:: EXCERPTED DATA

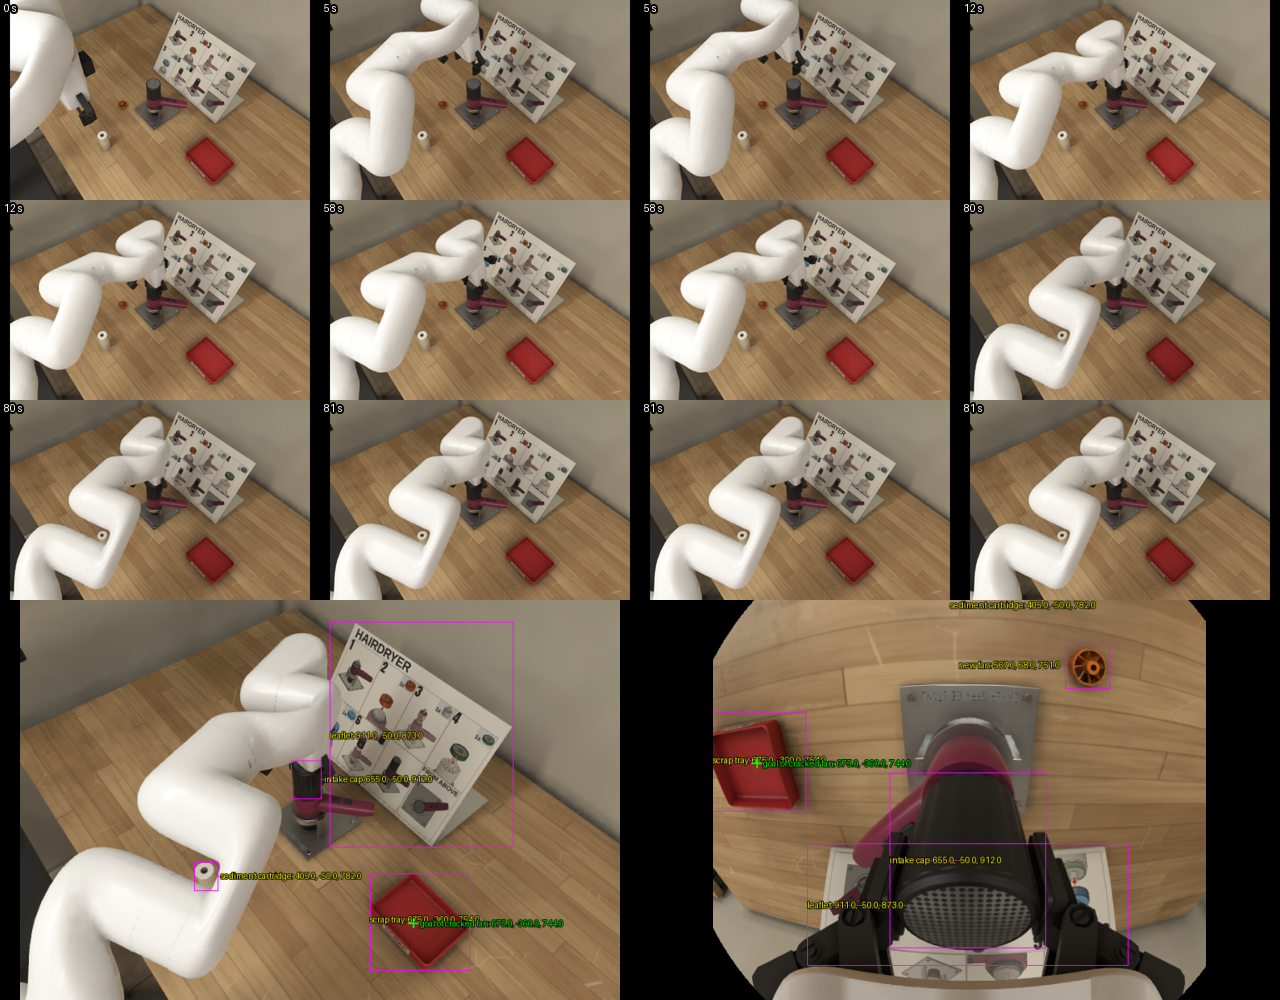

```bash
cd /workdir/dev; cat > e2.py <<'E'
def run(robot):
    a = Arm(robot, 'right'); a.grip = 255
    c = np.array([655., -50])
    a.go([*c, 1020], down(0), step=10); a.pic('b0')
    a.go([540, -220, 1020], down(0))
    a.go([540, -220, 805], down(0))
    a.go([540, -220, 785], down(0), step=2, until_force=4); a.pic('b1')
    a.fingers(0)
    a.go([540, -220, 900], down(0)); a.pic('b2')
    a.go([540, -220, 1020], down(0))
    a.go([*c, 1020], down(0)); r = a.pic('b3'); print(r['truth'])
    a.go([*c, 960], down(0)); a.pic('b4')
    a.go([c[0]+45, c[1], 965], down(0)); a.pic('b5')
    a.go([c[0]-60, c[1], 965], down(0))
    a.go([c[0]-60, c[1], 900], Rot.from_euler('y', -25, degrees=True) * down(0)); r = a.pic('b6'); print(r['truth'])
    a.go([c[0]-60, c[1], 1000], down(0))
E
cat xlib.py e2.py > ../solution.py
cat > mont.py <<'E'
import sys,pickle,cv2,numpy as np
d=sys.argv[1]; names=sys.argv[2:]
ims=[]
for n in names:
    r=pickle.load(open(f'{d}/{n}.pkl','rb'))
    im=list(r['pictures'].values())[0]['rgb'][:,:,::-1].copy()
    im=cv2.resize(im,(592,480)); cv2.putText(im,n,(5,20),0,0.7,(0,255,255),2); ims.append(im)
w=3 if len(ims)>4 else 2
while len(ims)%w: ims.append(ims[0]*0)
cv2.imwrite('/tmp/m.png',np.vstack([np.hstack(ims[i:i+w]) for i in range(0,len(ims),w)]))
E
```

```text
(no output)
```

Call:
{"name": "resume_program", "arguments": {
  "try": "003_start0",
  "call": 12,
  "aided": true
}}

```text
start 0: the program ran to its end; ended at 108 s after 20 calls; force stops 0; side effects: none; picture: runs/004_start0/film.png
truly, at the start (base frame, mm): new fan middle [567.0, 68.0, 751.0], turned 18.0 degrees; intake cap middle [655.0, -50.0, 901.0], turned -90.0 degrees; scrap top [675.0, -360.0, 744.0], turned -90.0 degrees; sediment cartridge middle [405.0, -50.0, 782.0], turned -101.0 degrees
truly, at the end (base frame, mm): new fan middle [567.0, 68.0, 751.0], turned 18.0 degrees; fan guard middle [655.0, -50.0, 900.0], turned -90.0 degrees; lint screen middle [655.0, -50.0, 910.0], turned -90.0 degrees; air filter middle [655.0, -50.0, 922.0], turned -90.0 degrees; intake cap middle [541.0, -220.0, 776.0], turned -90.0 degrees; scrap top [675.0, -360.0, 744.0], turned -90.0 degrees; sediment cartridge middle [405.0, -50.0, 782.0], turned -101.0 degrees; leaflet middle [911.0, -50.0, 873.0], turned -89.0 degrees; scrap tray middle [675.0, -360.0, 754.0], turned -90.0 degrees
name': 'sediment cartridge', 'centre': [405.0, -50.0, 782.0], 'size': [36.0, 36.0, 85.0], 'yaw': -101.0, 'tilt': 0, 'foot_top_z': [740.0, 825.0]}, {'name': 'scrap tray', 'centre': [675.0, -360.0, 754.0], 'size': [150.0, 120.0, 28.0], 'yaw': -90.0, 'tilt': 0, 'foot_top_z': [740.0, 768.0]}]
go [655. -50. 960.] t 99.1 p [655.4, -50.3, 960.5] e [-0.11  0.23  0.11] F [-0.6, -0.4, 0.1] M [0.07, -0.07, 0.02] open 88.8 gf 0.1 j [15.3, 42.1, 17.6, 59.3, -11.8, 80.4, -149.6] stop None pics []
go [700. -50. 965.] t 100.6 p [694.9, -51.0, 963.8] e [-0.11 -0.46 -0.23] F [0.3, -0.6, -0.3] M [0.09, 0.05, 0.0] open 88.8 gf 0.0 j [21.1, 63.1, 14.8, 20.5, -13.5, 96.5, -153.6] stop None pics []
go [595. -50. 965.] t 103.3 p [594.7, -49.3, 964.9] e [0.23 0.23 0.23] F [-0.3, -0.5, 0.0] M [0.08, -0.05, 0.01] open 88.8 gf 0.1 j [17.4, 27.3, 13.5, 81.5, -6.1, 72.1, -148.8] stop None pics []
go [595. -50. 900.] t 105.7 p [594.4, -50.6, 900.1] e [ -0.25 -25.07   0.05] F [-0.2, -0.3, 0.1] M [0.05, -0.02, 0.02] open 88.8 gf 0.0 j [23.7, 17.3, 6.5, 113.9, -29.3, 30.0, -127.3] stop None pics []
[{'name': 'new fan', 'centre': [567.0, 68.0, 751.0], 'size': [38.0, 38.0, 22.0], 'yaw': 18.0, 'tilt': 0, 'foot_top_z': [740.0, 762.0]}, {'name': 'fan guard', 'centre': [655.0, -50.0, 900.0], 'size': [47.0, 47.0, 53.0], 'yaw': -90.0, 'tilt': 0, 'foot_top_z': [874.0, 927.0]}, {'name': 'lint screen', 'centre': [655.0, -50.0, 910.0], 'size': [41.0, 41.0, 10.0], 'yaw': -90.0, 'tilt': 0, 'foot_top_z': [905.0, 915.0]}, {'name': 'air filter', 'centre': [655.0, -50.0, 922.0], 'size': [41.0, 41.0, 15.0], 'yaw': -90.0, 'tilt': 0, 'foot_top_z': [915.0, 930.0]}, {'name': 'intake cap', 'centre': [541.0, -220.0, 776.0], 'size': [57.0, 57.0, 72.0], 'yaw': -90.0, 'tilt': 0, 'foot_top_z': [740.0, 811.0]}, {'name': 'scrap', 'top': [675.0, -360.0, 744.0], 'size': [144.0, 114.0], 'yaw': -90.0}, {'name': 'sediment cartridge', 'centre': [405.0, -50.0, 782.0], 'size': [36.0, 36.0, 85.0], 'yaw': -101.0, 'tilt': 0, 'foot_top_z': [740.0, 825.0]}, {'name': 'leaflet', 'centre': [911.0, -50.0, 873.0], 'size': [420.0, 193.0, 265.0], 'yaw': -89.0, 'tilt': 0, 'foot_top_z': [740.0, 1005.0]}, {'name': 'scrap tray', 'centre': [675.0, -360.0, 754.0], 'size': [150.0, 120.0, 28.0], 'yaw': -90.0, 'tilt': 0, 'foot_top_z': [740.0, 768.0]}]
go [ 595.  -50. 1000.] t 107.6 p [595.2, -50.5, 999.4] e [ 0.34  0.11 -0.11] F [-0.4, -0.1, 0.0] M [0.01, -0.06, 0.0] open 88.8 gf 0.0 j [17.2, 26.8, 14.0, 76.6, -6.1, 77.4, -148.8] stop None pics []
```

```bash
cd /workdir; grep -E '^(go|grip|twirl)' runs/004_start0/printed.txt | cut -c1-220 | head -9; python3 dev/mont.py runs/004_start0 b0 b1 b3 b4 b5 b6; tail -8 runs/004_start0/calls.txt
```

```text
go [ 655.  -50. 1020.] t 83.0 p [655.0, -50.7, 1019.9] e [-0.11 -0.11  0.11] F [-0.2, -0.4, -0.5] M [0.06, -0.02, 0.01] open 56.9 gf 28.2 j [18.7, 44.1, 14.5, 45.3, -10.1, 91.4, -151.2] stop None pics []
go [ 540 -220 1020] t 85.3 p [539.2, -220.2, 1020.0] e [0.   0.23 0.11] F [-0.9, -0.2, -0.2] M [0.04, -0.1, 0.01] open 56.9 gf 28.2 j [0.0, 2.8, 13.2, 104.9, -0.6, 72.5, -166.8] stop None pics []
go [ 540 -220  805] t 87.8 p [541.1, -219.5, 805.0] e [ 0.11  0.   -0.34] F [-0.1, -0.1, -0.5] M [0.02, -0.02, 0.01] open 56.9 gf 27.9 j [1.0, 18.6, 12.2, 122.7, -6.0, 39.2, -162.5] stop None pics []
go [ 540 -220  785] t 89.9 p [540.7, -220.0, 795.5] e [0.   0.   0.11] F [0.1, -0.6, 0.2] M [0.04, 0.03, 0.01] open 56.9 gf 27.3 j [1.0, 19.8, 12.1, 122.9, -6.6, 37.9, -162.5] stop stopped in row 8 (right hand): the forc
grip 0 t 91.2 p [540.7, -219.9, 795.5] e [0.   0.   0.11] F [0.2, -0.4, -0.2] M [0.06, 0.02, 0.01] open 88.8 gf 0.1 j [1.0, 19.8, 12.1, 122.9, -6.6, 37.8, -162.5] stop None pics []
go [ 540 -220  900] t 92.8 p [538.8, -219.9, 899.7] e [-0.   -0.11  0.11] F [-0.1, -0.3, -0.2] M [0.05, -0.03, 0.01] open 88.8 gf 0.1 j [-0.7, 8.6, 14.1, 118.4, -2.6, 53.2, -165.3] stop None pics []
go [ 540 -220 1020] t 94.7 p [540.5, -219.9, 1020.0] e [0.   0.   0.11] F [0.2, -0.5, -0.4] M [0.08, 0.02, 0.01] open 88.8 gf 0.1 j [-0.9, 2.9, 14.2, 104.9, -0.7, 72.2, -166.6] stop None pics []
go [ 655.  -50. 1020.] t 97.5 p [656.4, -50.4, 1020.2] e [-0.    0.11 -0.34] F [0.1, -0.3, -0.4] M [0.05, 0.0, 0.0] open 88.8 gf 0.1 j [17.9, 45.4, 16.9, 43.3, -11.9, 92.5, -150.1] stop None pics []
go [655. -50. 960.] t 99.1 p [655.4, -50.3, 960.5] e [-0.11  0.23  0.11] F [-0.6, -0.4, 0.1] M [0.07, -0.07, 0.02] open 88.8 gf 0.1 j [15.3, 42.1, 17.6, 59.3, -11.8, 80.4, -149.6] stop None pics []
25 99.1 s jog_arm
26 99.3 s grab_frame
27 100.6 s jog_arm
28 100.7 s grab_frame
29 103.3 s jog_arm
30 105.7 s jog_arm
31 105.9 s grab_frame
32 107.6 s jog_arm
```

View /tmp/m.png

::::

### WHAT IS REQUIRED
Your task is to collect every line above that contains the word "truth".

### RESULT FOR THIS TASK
    a.go([*c, 1020], down(0)); r = a.pic('b3'); print(r['truth'])
    a.go([c[0]-60, c[1], 900], Rot.from_euler('y', -25, degrees=True) * down(0)); r = a.pic('b6'); print(r['truth'])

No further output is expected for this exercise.